Et il répliqua, d’un ton convaincu, qu’il n’avait jamais bu de meilleur thé.

« Ce doit être vrai », — réfléchit-elle.

Et son imagination prit feu à l’idée que M. Gryce, qui aurait pu sonder avec complaisance les abîmes de l’égoïsme le plus raffiné, faisait peut-être son premier voyage en tête à tête avec une jolie femme.

Il lui parut providentiel d’avoir été choisie, elle, comme agent de son initiation. Certaines jeunes filles n’auraient pas su comment le manœuvrer. Elles auraient trop marqué la nouveauté de l’aventure, dans l’espoir qu’il y ressentît le piquant d’une escapade. Mais les méthodes de Lily étaient plus délicates.
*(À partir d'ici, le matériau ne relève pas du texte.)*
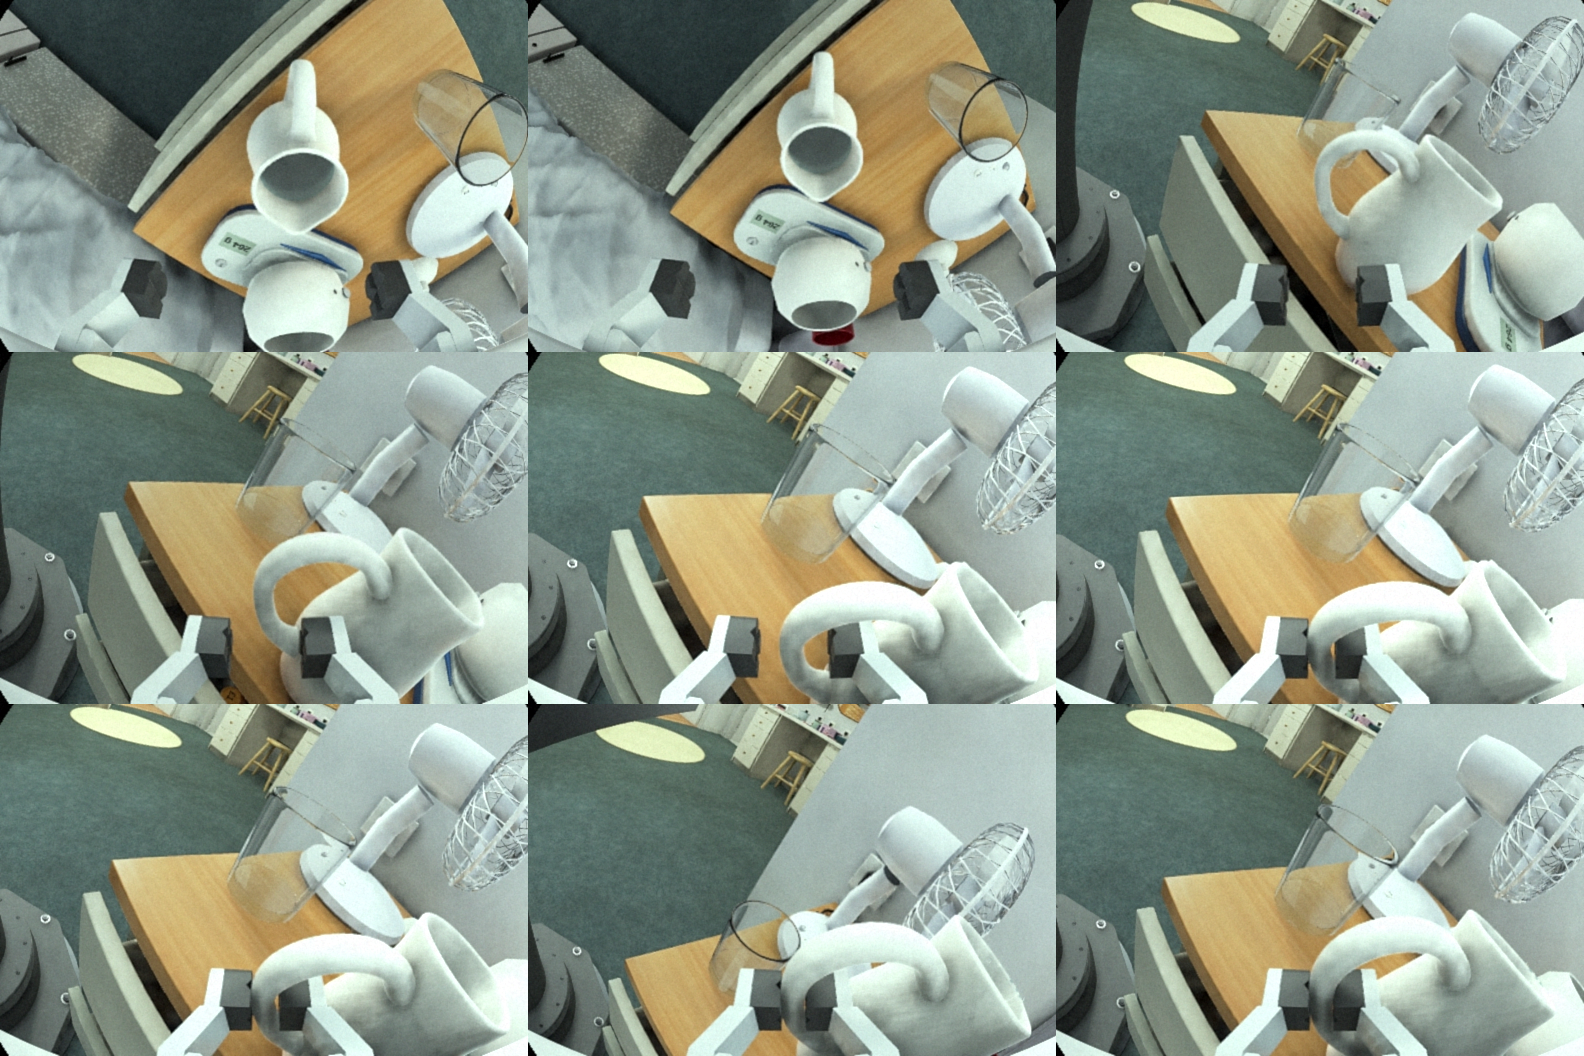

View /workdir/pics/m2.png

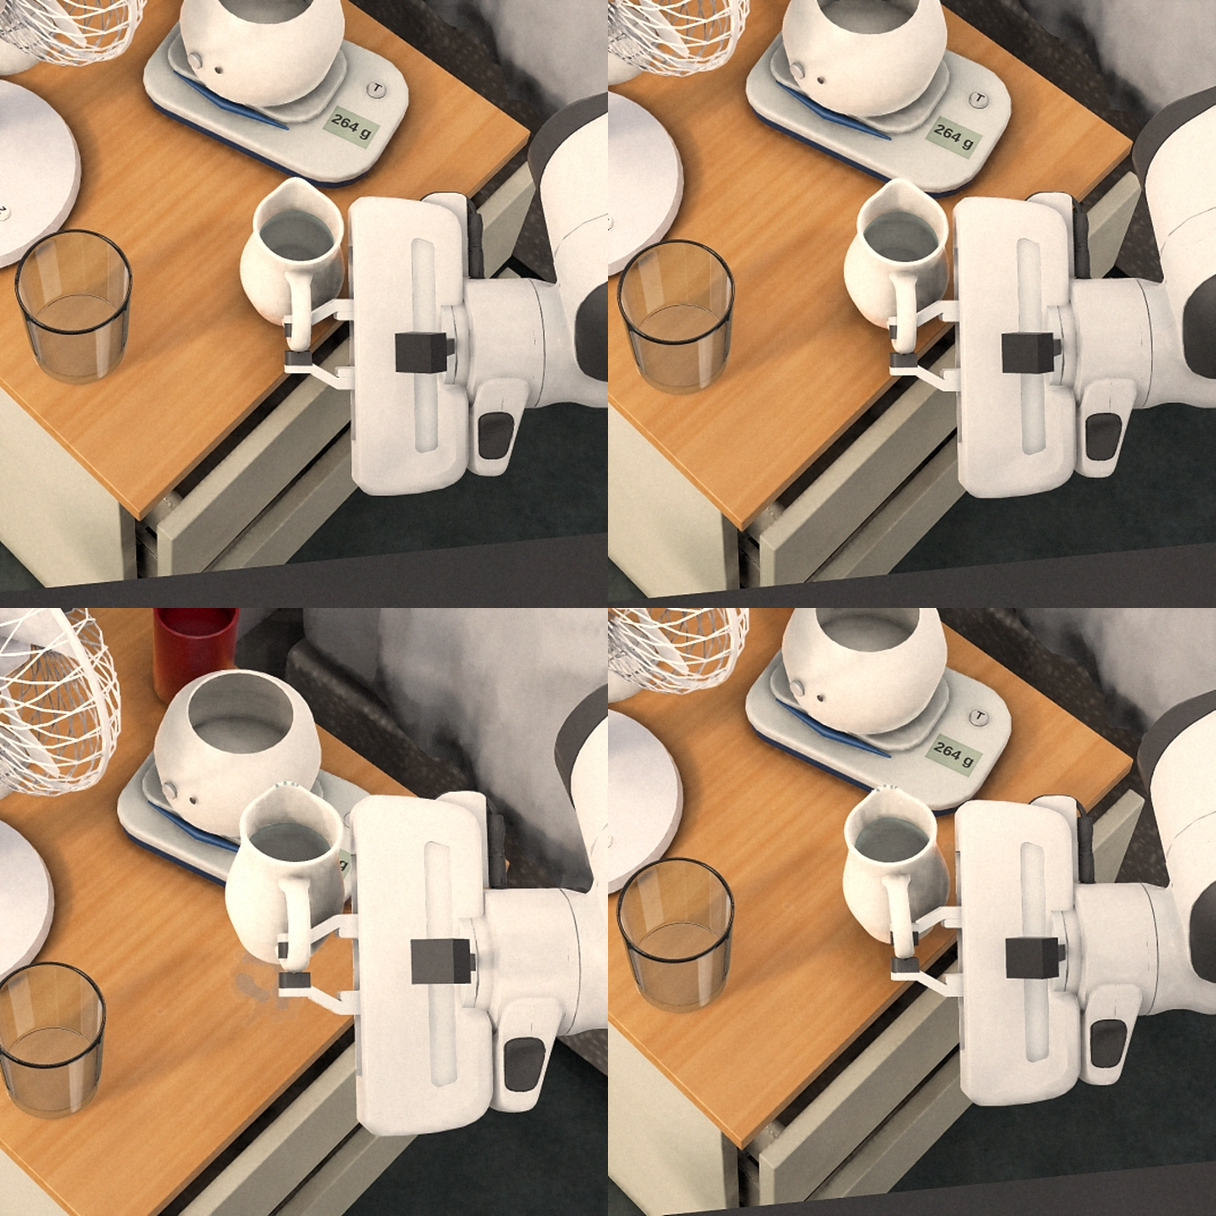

Elle se rappelait que son cousin Jack Stepney avait un jour défini M. Gryce « le jeune homme qui a promis à sa mère de ne jamais sortir, par la pluie, sans ses galoches » ; et, se conformant à cette indication, elle décida de donner à la scène une allure gentiment familiale, dans l’espoir que son compagnon, au lieu de sentir qu’il faisait quelque chose de téméraire et d’insolite, serait simplement amené à méditer sur l’avantage d’avoir toujours une compagne pour faire le thé en chemin de fer.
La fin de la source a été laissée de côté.